- Battle of Ovidstown: Part of the Irish Rebellion
| Date | 19 June 1798 |
| Location | near Kilcock, County Kildare |
| Result | Government victory |

Belligerents
- British Army Irish loyalists;: United Irishmen

Commanders and leaders
- John Wolfe: William Aylmer

Strength
- ~400: ~4,000

Casualties and losses
- ~25 killed: ~200 killed

= Battle of Ovidstown =

Battle in the 1798 Irish Rebellion

The battle of Ovidstown was a military engagement between British Crown forces and United Irishmen rebels during the Irish Rebellion of 1798 near the town of Kilcock, County Kildare. Despite the initial failures experienced by the United Irishmen in County Kildare during the first months of the rebellion, the consolidation of government forces in the town of Naas and the priority given by the Dublin Castle administration to suppress the Wexford Rebellion in County Wexford meant that much of the county remained in rebel hands since the outbreak of the rebellion. Towns such as Prosperous and Clane were in rebel hands, while towns such as Maynooth, Kilcock and Kildare had been attacked and briefly occupied by the rebels. By 19 June, however, neighbouring County Meath had been judged sufficiently pacified to allow for government forces to be dispatched from that county into Kildare to recapture rebel-held territory.

A British force commanded by John Wolfe and consisting of roughly 400 troops (consisting of detachments from the 5th Dragoon Guards, a Highland regiment and the yeomanry) and two pieces of artillery were dispatched from Trim on 18 June to locate and defeat a rebel force commanded by William Aylmer. When Aylmer received news of the approaching force, he rallied his men and decided to engage them head on, choosing to make a stand at Ovidstown Hill, which was situated approximately three miles south-west of Kilcock. On the eve before the battle, Aylmer's rebels received word from an unknown source that the door to the wine cellar in a nearby deserted big house, Hortland House, was open. A group of rebels went to the big house, where they looted the cellar and brought all the wine they could carry back to their camp. Many rebels in the camp quickly became drunk after drinking the looted wine, which contributed to their poor performance during the battle.
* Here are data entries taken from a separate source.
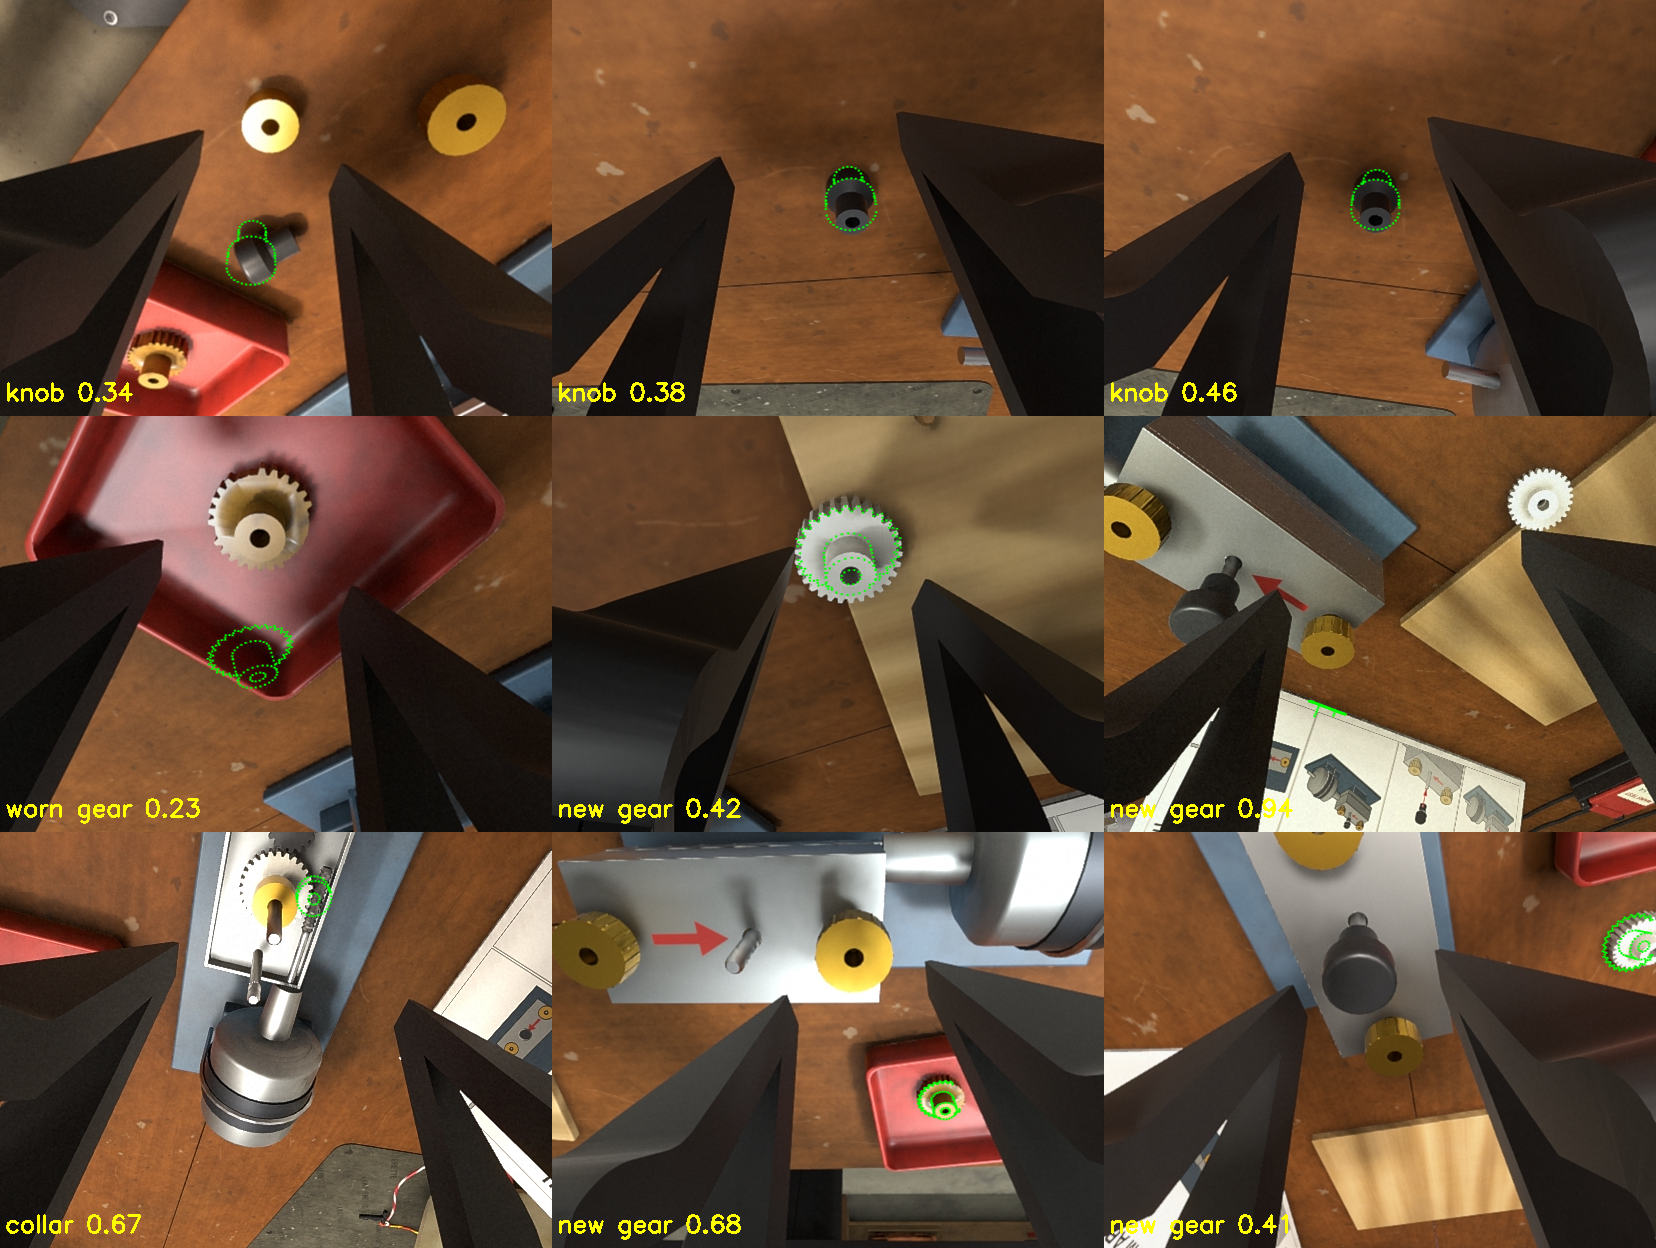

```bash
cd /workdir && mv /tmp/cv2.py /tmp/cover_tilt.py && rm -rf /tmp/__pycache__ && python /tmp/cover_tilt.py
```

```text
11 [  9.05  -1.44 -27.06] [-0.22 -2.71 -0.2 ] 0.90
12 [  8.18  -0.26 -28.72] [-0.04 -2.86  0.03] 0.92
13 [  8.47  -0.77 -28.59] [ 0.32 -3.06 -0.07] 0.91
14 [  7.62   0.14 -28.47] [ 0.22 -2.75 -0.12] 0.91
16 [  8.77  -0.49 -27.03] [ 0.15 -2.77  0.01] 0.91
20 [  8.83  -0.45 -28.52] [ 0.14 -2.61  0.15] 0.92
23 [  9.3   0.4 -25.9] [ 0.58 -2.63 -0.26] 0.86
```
Almost 4,000 rebels had mustered under Aylmer's command by the time that the approaching British force was spotted, and Aylmer ordered his men to conceal themselves behind ditches on both sides of a local road in an attempt to launch an ambush. However, this attempt failed when a detachment of Highland light infantry attacked both rebel flanks, driving them back and routing them. Despite their initial successes, the British force was unable to organise their cavalry in time to pursue the retreating rebel flanks across the broken terrain; the force was also unable to deploy their artillery in time. Attempting to take advantage of the respite that these events gave him, Aylmer ordered his men to launch a charge before the British could finish deploying their cavalry and artillery. However, the charge eventually petered out due to hesitation among the rebel ranks, and the rebels ultimately merely occupied a position covered by hedges.

This gave the artillery enough time to fire several grapeshot rounds into the massed rebels, who were now forced to abandon their positions and were subsequently exposed to volleys of musket fire from the Highlanders. Forced back onto the offensive, the rebels launched another charge, reaching the British lines and almost capturing the artillery gun, but they had left their left flank unprotected which gave the cavalry the opportunity to launch a counter-attack which routed the rebel attack. Rebel casualties amounted to roughly 200 men killed while the British force suffered approximately 25 troops killed. The dragoons and yeomanry continued to run down the fleeing rebels after the battle, inflicting further casualties on Aylmer's men. A detachment of dragoons under the command of Lieutenant-Colonel Stewart recaptured Prosperous (which had been held by rebels since the Battle of Prosperous) on 19 June. Aylmer relocated his remaining rebels to the Bog of Allen where they linked up with rebels from Wexford led by Anthony Perry.